We first address plaintiff's contention that the directed verdict in favor of Dr. Friedman and the Private Diagnostic Clinic should not have been granted. The law with regard to directed verdicts is clear. In determining the sufficiency of the evidence to withstand a motion for a directed verdict, all of the evidence which supports the non-movant's claim must be taken as true and considered in the light most favorable to the non-movant, giving the non-movant the benefit of every reasonable inference which may legitimately be drawn therefrom and resolving contradictions, conflicts, and inconsistencies in the non-movant's favor. Rappaport v. Days Inn, 296 N.C. 382, 250 S.E.2d 245 (1979). Further, this Court has stated:

[A]fter all the evidence of plaintiff and defendant is in, the court may consider so much of defendant's evidence as is favorable to plaintiff or tends to clarify or explain evidence offered by plaintiff not inconsistent therewith, but it must ignore that which tends to establish another and different state of facts or which tends to contradict or impeach the testimony presented by plaintiff. Otherwise, consideration would not be in the light most favorable to plaintiff.
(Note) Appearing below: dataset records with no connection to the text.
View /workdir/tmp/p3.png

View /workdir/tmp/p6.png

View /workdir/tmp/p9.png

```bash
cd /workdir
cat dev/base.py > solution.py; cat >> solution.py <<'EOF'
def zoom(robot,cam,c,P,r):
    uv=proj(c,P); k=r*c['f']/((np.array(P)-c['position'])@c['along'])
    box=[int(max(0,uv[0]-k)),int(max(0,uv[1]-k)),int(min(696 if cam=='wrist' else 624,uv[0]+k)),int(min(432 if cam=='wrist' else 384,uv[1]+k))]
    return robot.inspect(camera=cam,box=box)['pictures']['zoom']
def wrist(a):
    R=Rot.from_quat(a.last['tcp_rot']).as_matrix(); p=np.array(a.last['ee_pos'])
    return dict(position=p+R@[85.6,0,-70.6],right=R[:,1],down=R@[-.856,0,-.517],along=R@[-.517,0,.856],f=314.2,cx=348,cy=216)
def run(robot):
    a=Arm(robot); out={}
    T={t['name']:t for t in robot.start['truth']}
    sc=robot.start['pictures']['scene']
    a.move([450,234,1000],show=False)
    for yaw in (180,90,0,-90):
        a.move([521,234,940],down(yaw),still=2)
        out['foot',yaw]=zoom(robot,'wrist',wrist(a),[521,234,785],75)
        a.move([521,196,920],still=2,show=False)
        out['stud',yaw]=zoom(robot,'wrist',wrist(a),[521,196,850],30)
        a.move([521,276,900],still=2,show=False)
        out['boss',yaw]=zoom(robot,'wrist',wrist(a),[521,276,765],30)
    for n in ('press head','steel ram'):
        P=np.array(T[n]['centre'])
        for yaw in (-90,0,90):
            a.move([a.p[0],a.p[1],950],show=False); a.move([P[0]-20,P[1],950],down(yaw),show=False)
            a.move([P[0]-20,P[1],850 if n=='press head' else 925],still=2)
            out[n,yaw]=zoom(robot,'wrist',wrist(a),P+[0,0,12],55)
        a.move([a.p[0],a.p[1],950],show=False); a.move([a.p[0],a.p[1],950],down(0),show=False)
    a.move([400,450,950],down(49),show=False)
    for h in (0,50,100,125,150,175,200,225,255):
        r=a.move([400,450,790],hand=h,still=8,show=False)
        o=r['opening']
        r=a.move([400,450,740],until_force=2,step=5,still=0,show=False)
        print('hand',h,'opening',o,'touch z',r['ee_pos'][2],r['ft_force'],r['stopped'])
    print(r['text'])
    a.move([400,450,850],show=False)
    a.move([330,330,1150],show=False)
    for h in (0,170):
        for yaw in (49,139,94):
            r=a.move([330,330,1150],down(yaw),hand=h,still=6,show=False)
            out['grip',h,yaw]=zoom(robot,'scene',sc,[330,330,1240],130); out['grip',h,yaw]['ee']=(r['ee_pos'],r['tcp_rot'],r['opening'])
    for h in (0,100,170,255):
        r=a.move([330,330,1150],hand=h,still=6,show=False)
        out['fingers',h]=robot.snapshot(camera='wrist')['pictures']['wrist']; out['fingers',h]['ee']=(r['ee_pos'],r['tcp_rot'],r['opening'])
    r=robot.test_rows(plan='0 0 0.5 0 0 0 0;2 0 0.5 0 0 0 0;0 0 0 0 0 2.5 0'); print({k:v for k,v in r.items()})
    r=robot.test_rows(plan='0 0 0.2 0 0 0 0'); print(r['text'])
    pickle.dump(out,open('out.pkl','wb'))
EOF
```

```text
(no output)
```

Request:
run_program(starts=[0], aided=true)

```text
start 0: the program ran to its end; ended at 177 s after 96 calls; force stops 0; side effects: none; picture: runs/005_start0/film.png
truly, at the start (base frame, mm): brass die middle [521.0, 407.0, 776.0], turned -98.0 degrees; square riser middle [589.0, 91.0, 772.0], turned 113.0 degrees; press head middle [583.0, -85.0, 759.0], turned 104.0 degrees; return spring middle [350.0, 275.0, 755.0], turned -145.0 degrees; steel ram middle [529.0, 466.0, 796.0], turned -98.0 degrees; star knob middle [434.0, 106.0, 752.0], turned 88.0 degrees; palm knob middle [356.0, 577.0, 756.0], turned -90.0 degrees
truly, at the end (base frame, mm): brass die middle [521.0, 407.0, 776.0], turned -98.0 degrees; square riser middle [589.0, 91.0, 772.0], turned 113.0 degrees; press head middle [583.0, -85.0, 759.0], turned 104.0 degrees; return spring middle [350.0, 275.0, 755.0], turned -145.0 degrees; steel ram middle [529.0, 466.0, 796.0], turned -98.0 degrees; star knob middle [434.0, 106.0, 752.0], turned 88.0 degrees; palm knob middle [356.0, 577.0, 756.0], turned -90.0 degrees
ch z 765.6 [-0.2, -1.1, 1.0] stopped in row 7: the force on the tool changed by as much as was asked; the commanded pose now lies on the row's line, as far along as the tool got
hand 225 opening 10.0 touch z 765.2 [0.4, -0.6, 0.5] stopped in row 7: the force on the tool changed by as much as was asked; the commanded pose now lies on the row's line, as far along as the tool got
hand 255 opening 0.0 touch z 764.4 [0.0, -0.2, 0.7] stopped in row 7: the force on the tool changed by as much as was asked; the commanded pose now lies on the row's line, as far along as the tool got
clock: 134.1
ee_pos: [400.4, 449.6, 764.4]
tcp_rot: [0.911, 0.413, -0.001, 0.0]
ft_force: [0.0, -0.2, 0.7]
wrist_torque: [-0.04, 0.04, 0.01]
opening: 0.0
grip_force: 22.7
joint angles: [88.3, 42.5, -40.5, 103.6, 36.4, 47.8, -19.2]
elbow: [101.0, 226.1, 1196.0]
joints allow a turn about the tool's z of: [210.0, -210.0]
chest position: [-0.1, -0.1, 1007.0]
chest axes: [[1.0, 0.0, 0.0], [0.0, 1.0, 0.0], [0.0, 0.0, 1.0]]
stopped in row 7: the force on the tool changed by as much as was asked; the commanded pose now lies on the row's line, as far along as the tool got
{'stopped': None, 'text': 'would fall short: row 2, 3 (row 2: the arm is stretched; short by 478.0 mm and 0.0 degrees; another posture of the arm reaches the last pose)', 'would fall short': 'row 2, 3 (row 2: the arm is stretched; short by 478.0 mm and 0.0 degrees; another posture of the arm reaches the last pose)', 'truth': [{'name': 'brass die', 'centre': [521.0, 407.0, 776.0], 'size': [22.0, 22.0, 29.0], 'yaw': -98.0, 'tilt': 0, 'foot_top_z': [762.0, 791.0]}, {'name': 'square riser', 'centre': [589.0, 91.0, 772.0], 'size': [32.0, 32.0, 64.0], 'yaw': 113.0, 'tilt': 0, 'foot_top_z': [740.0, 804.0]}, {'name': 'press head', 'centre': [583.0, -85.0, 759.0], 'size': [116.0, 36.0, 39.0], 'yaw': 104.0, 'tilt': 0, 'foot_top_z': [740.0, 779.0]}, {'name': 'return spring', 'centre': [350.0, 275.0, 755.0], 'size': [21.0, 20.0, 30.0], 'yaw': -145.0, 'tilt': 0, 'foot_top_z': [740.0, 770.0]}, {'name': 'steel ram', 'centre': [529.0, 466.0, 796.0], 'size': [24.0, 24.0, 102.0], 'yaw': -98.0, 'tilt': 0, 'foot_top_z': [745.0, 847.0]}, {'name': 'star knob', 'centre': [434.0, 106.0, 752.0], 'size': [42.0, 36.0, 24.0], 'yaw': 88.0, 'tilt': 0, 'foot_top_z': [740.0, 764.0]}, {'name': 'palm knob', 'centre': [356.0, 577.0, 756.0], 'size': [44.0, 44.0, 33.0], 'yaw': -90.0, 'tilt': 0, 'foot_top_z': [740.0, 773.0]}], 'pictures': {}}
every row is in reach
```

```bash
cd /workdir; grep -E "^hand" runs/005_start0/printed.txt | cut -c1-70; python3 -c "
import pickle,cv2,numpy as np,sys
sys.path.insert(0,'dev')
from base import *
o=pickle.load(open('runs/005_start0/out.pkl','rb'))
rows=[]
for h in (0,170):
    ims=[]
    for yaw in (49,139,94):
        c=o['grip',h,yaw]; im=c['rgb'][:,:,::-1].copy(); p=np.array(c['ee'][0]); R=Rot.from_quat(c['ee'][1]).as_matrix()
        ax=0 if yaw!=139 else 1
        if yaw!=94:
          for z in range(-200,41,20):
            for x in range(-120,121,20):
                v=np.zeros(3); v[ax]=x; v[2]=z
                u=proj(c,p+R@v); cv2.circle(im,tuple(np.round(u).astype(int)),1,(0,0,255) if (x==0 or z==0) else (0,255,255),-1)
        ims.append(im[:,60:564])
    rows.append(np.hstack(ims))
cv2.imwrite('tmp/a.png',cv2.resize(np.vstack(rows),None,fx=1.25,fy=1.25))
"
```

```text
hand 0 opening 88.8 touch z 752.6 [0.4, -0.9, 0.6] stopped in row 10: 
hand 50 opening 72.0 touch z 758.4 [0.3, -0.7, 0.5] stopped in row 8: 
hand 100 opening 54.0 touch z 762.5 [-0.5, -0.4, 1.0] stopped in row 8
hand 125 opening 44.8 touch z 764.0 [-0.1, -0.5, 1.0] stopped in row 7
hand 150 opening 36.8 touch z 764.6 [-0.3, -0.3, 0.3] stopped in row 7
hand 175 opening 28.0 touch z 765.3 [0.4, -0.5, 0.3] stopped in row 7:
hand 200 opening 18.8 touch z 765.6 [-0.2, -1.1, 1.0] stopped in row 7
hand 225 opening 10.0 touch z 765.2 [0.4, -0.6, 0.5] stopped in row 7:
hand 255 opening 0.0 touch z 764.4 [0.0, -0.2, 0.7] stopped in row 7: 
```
Morgan v. Tea Co., 266 N.C. 221, 222-23, 145 S.E.2d 877, 879 (1966). Finally, where the question of granting a directed verdict is a close one, we have said that the better practice is for the trial court to reserve its decision on the motion and allow the case to be submitted to the jury. Manganello v. Permastone, Inc., 291 N.C. 666, 231 S.E.2d 678 (1977).

At trial and before the Court of Appeals, defendants Dr. Friedman and the Private Diagnostic Clinic successfully argued that plaintiff had failed to produce sufficient evidence on the element of causation to take the case to the jury. Our review of the factual issues in the case with regard to causation compels us to disagree.